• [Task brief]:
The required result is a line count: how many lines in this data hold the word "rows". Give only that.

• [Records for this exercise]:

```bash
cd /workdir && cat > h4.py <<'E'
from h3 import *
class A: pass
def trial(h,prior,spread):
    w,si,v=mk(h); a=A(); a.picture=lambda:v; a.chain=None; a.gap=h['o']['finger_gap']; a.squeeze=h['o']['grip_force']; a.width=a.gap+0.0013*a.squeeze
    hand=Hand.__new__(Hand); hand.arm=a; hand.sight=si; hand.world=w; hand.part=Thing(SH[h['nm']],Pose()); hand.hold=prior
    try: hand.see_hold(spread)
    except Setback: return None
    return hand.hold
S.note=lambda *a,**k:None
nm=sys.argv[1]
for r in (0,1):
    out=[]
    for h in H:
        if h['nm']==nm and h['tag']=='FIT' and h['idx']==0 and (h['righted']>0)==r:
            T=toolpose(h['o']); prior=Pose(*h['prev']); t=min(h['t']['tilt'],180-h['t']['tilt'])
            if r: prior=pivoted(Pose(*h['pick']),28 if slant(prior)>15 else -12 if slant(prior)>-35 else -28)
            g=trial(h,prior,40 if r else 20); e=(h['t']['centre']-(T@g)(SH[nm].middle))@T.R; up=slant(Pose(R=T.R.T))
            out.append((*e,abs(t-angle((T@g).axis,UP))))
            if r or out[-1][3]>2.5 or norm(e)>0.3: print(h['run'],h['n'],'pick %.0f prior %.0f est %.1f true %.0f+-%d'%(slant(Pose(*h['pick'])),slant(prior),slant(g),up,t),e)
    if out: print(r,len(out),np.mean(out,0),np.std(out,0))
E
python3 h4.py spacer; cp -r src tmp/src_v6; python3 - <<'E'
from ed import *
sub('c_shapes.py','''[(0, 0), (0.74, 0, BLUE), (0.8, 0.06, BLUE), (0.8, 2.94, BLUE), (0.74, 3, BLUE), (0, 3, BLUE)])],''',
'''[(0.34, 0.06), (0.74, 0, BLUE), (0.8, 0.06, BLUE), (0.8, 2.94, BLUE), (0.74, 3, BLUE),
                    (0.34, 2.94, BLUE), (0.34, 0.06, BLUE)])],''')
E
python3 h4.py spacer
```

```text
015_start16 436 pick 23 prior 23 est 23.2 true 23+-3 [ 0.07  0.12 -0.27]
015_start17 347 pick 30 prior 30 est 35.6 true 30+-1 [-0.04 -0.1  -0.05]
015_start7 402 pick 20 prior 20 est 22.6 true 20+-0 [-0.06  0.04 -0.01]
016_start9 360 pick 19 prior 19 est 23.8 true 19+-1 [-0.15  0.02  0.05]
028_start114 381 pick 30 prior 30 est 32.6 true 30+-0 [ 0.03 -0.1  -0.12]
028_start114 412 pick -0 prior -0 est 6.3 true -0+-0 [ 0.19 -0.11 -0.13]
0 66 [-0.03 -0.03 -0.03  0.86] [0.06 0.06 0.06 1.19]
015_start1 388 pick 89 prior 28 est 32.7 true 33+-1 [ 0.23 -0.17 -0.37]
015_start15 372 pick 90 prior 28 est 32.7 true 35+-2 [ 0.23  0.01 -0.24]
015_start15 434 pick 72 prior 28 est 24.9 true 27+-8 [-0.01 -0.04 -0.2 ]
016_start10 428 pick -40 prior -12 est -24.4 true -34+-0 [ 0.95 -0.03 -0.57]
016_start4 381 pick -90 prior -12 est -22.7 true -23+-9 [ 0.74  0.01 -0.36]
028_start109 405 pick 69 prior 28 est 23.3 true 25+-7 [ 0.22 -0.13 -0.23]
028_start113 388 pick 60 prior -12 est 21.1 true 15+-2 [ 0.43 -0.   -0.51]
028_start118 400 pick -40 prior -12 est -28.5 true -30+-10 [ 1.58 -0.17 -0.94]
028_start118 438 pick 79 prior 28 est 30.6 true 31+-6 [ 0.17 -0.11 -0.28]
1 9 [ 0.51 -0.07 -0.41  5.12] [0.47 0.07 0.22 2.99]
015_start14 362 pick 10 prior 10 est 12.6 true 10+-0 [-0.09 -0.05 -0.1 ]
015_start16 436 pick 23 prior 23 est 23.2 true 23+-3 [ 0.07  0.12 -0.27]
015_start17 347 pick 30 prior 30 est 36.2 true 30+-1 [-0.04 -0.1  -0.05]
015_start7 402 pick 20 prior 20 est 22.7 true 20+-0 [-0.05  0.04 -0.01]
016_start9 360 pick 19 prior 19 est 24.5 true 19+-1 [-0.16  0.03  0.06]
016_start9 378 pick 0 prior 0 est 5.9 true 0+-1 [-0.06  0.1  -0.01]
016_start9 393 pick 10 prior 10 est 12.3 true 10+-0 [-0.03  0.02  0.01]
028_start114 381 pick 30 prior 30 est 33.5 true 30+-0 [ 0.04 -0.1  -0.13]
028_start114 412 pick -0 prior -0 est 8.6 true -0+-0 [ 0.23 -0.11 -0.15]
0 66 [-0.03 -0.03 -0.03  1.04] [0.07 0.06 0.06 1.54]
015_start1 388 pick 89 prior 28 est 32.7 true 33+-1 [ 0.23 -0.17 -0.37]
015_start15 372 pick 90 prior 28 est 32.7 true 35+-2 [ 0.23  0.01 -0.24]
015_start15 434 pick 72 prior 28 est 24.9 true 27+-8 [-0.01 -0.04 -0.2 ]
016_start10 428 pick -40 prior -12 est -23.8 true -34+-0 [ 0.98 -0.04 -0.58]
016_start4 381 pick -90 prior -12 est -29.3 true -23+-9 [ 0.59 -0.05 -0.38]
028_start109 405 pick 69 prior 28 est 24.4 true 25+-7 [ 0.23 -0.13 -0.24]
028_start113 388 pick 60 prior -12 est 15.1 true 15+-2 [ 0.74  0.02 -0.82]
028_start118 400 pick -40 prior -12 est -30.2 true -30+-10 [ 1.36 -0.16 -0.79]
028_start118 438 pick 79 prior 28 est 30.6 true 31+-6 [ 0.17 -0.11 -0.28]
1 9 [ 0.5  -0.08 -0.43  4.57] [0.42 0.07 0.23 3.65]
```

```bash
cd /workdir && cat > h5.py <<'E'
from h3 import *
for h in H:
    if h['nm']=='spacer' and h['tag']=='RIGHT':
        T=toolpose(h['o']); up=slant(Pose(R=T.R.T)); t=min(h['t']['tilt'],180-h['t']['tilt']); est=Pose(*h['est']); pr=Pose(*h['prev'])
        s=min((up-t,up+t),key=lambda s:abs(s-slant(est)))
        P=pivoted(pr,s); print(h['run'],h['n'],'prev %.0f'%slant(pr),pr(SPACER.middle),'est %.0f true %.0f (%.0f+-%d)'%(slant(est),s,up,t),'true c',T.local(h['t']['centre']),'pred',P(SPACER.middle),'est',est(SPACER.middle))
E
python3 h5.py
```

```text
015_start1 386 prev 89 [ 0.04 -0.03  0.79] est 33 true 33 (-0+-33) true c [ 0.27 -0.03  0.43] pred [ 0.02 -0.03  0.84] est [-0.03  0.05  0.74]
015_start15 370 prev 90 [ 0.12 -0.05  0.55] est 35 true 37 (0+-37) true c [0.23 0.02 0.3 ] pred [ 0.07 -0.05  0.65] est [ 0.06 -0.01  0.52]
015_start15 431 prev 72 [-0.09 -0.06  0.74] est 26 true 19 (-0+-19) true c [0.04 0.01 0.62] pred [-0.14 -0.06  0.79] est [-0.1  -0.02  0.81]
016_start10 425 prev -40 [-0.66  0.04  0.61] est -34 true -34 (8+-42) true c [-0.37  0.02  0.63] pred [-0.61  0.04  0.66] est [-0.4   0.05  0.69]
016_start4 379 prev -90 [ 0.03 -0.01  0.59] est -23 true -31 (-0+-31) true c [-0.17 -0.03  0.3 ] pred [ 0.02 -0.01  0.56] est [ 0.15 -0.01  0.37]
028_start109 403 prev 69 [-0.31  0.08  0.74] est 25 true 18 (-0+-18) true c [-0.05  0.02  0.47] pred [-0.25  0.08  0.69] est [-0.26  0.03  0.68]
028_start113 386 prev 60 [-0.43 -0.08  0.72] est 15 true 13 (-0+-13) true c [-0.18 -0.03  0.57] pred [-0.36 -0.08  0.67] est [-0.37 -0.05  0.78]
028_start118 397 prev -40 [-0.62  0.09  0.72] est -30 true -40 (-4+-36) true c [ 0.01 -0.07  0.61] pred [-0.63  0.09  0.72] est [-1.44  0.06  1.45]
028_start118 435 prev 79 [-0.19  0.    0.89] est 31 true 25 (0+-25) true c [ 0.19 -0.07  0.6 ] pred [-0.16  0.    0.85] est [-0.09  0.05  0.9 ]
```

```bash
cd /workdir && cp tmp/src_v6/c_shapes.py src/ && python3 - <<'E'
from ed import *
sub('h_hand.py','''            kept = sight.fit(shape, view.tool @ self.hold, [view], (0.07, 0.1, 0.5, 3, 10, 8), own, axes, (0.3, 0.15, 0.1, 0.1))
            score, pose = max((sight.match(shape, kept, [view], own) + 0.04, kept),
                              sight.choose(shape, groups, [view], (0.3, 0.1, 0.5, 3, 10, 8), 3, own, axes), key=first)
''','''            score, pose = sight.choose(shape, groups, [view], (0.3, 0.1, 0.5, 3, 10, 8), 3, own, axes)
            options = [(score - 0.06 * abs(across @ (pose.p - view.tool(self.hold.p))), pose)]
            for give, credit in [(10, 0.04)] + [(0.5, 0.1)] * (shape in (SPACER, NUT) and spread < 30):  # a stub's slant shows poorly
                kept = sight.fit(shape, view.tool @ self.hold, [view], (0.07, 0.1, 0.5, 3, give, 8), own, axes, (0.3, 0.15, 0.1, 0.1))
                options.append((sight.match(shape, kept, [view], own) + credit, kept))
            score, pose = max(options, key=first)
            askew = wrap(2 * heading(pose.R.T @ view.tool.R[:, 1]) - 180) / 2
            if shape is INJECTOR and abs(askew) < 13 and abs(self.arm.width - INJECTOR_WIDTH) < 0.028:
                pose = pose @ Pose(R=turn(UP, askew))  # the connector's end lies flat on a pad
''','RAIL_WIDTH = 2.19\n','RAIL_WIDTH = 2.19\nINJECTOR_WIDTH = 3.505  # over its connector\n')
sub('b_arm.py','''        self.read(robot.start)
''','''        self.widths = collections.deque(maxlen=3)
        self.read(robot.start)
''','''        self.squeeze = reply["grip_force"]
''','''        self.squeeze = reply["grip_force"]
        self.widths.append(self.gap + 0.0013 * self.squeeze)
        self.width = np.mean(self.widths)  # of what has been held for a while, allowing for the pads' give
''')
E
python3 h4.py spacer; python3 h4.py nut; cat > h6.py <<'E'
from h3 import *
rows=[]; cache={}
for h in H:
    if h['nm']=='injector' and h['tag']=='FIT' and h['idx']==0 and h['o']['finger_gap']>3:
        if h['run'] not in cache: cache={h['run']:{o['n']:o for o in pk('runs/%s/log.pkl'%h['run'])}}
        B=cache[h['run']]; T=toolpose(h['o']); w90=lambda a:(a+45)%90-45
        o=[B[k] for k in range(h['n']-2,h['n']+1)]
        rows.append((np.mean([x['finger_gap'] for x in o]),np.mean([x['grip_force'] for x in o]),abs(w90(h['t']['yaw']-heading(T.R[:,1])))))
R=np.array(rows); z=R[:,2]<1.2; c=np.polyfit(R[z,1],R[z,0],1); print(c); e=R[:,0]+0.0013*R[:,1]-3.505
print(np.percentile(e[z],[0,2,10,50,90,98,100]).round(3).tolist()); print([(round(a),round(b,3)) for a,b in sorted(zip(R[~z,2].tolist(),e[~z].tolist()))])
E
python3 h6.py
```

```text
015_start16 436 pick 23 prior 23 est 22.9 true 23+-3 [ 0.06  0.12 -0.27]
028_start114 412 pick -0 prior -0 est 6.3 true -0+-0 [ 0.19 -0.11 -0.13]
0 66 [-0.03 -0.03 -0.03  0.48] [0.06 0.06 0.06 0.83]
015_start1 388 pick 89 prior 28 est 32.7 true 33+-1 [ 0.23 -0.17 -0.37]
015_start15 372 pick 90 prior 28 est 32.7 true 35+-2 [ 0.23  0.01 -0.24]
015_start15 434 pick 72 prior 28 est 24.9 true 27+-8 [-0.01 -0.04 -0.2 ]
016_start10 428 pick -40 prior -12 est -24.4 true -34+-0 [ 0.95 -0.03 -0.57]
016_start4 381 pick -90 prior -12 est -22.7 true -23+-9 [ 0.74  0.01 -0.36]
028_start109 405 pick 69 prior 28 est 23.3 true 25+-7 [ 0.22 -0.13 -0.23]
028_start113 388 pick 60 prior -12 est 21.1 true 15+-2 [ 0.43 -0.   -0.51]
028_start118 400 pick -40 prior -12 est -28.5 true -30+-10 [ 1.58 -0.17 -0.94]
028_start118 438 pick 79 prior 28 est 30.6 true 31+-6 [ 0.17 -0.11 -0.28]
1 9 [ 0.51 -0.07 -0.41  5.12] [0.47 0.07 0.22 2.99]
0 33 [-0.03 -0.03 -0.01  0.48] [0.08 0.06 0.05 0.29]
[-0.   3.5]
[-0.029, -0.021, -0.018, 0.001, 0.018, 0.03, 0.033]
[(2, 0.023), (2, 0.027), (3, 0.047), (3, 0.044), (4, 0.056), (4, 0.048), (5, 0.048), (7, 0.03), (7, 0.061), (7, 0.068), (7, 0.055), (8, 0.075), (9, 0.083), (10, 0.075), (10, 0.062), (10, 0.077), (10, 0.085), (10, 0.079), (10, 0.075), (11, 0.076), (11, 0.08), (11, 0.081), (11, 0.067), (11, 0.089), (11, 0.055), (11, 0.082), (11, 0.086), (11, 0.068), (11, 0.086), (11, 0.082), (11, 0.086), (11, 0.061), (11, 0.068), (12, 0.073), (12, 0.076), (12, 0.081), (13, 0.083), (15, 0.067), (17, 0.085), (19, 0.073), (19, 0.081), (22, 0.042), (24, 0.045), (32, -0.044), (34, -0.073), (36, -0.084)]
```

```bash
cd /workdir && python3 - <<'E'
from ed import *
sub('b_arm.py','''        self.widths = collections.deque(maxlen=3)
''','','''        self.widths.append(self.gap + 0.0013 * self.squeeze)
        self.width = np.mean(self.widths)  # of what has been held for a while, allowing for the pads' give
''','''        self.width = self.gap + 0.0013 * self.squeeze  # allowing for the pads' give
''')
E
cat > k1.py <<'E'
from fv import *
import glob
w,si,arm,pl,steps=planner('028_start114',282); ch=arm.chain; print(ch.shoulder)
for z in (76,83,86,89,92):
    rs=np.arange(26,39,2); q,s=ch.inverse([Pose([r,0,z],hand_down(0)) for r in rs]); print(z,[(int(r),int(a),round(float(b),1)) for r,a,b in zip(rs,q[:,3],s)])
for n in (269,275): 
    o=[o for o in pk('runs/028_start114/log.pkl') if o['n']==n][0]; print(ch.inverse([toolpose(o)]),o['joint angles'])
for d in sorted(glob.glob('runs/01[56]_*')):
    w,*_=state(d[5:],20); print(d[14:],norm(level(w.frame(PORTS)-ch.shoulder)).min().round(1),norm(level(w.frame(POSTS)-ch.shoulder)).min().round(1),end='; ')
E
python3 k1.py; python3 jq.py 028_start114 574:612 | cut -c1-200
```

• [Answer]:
3